Nicht ausgeschlossen, aber sie soll vermieden werden. Zwar informierte Flick Vorstandsboss Karl-Heinz Rummenigge und Vorstandsboss Oliver Kahn persönlich. Trotzdem reagierte der Vorstand am Sonntag, um Stärke zu demonstrieren.

Nach SPORT1-Informationen steht der gesamte sechsköpfige Vorstand hinter der Pressemitteilung. Auch Rummenigge, der bislang als Flicks engster Vertrauter galt. Flick hat mit einer Reaktion gerechnet. 

Wird Flick vorzeitig gekündigt?

Stand Sonntagabend war dieses Szenario nach SPORT1-Informationen kein Thema im Vorstand. Auch Flick rechnet nicht mit einer vorzeitigen Entlassung. Entscheidende Gespräche über Flicks Zukunft sollen in der übernächsten Woche, nach dem Auswärtsspiel bei Mainz 05, stattfinden.

Aber: Auszuschließen ist im Bayern-Kosmos derzeit gar nichts mehr.

Wer entscheidet über Flicks Wunsch?

Der Vorstand um Boss Rummenigge muss nun entscheiden, ob dem Auflösungswunsch von Flick entsprochen wird.
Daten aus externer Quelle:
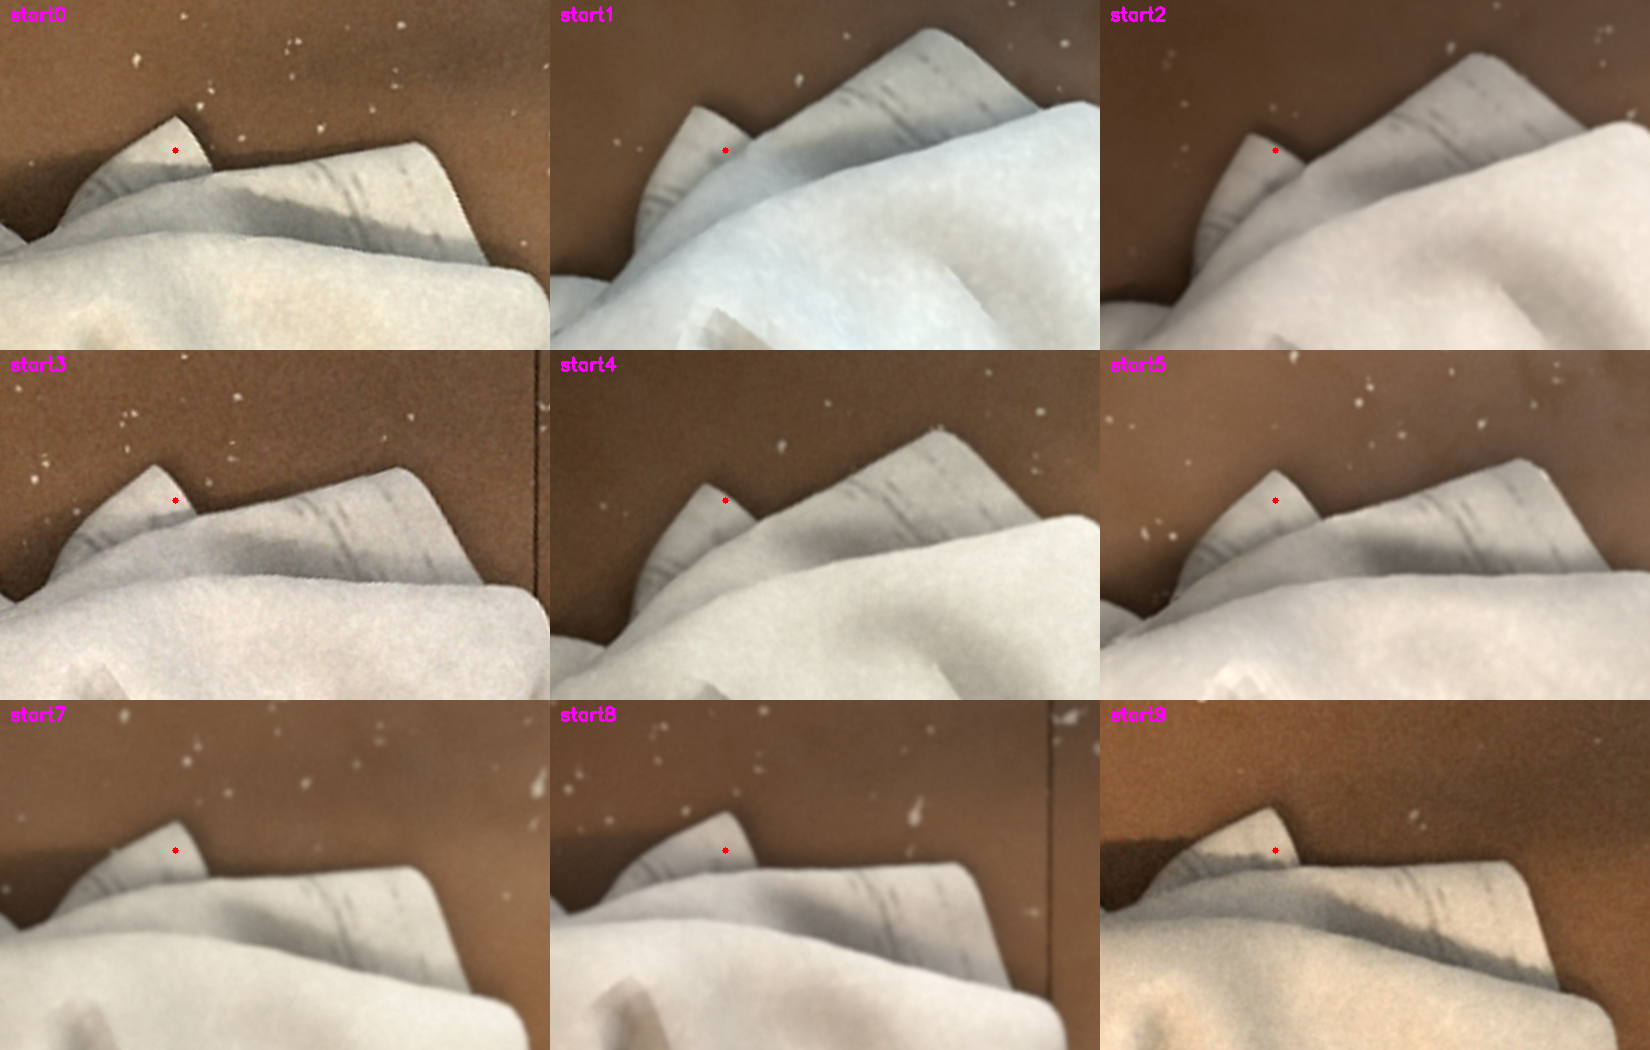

Unmittelbar nach Spielende ruderte Flick am Samstagabend etwas zurück, sagte: "Ich habe nur den Wunsch geäußert, den Verein zu verlassen. Ich weiß auch, dass ich einen Vertrag habe." Dieser läuft bis 2023 und hat keine Ausstiegsklausel. Der Vorstand könnte Flicks Wunsch daher jederzeit abschmettern.

Wie lief das Gespräch mit Oliver Kahn?

Am Donnerstag hatte der Trainer einen Termin mit dem "Titan". Nach SPORT1-Informationen verlief das Gespräch zwischen Flick und Kahn sachlich und wenig emotional.

Der designierte Vorstandsboss zeigte Flick einen Weg auf, wie es mit ihm und Salihamidzic weitergehen kann. Flick jedoch blieb bei seiner Entscheidung und teilte sie ihm mit.

Ist ein Weitermachen mit Flick denkbar?

Unwahrscheinlich. Für Flick gibt es zu einer Trennung im Sommer, unter den aktuellen Verhältnissen im Verein, keine Alternative. Er rechnet auch nicht damit, dass ihm die Bosse Steine in den Weg legen werden. Ebenso unwahrscheinlich ist es, dass Salihamidzic entlassen wird, damit Flick zum Umdenken bewogen wird.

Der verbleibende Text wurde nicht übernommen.